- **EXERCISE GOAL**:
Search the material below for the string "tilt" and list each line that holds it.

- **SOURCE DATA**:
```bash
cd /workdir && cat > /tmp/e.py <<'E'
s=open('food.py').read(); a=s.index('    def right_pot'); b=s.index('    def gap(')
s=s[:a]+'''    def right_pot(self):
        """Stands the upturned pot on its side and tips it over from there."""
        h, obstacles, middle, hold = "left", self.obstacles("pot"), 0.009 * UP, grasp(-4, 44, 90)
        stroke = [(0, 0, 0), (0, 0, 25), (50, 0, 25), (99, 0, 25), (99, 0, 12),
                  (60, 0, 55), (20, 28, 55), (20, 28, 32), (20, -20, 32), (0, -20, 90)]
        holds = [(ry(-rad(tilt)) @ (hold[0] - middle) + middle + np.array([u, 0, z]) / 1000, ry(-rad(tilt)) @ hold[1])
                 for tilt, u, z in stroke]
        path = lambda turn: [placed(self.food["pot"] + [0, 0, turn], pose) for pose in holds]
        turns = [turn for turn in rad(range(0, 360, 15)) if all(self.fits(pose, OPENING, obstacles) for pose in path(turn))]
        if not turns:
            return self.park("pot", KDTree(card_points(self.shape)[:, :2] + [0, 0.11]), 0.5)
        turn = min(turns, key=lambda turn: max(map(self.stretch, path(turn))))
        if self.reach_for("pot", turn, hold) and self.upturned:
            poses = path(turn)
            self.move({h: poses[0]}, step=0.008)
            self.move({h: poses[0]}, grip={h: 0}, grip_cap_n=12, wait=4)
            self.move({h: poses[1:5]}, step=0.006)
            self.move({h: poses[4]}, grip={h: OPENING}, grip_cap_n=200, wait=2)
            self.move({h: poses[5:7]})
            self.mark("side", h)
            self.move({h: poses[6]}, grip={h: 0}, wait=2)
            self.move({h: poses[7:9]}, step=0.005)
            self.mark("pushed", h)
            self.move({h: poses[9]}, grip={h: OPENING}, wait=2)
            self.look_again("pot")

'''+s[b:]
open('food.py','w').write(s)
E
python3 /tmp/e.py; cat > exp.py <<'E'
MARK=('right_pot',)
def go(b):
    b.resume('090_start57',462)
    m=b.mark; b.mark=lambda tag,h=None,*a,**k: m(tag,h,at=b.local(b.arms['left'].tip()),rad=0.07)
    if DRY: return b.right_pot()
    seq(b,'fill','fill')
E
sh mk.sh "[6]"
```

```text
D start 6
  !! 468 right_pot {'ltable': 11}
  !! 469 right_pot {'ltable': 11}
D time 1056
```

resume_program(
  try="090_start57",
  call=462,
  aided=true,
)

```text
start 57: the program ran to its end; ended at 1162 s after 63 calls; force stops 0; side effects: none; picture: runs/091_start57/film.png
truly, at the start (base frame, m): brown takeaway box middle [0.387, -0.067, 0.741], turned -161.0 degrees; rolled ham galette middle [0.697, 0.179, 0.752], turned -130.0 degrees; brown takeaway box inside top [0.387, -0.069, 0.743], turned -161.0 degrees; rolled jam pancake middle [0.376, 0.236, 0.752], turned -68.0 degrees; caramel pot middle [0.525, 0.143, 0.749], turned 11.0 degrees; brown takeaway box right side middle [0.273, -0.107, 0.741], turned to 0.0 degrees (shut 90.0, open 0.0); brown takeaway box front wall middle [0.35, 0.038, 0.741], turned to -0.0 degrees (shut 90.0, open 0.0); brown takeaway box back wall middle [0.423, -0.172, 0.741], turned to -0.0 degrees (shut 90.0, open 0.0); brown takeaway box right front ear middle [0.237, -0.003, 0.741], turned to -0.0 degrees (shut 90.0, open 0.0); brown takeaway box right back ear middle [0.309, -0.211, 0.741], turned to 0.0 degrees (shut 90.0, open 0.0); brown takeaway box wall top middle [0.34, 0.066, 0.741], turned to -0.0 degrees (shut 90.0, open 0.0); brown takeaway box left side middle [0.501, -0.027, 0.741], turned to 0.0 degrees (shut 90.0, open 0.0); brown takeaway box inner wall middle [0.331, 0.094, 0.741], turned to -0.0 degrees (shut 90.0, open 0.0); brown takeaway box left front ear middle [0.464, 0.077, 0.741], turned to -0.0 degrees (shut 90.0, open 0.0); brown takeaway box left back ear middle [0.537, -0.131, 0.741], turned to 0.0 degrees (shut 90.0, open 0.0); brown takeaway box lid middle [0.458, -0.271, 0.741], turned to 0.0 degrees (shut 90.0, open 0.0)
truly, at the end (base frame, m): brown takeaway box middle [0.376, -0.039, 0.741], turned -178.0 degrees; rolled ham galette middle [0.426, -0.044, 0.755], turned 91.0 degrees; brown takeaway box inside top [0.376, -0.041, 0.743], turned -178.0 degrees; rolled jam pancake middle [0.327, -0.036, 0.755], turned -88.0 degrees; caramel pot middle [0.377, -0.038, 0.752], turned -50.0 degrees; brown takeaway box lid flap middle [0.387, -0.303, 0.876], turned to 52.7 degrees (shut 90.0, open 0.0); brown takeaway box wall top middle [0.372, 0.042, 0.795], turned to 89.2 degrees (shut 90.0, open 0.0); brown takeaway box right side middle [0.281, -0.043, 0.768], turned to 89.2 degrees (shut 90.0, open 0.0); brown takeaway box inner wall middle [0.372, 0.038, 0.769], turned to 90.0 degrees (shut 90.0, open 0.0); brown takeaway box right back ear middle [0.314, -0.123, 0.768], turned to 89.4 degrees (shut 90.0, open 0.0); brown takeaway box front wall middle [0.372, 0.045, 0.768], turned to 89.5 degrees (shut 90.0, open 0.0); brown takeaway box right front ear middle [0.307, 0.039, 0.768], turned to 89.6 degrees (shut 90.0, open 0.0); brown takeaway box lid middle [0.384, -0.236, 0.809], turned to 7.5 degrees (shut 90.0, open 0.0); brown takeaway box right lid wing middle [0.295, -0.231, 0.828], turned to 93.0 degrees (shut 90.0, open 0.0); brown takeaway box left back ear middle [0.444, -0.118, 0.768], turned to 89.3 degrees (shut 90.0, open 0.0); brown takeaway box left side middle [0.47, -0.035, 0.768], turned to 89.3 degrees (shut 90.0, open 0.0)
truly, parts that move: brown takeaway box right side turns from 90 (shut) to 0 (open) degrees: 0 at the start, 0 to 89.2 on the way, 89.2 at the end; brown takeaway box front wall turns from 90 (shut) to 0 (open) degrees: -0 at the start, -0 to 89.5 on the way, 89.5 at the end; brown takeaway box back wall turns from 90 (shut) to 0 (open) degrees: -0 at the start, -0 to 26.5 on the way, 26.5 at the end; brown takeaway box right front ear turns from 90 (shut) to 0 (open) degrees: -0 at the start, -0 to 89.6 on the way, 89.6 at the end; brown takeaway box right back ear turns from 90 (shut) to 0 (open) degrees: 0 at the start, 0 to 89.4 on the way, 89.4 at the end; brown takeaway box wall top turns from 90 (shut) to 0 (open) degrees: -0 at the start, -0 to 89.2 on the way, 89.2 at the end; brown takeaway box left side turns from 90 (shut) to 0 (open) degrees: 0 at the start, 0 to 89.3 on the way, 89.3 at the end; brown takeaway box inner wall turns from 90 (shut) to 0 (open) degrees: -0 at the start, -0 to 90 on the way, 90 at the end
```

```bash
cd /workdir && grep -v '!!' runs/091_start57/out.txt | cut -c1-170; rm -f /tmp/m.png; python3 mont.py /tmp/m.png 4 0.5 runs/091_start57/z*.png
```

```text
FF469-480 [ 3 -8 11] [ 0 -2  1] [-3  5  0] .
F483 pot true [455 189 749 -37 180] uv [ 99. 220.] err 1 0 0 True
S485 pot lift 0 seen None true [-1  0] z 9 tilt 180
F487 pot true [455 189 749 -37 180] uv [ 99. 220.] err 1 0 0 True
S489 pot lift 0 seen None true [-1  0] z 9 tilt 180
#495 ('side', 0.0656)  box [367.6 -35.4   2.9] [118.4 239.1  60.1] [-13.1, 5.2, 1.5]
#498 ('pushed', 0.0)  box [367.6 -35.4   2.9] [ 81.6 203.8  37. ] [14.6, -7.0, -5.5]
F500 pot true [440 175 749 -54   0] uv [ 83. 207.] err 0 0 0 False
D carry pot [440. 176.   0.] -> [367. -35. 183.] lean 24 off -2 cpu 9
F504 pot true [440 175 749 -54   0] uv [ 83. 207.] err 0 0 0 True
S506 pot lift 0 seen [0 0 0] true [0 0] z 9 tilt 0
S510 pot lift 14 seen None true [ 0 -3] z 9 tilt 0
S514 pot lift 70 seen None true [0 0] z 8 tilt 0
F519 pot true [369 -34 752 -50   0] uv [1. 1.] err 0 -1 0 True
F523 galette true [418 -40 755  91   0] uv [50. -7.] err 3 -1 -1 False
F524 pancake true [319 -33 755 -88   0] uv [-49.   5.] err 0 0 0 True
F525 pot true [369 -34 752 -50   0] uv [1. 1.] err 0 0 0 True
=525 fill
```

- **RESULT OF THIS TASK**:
        holds = [(ry(-rad(tilt)) @ (hold[0] - middle) + middle + np.array([u, 0, z]) / 1000, ry(-rad(tilt)) @ hold[1])
                 for tilt, u, z in stroke]
S485 pot lift 0 seen None true [-1  0] z 9 tilt 180
S489 pot lift 0 seen None true [-1  0] z 9 tilt 180
S506 pot lift 0 seen [0 0 0] true [0 0] z 9 tilt 0
S510 pot lift 14 seen None true [ 0 -3] z 9 tilt 0
S514 pot lift 70 seen None true [0 0] z 8 tilt 0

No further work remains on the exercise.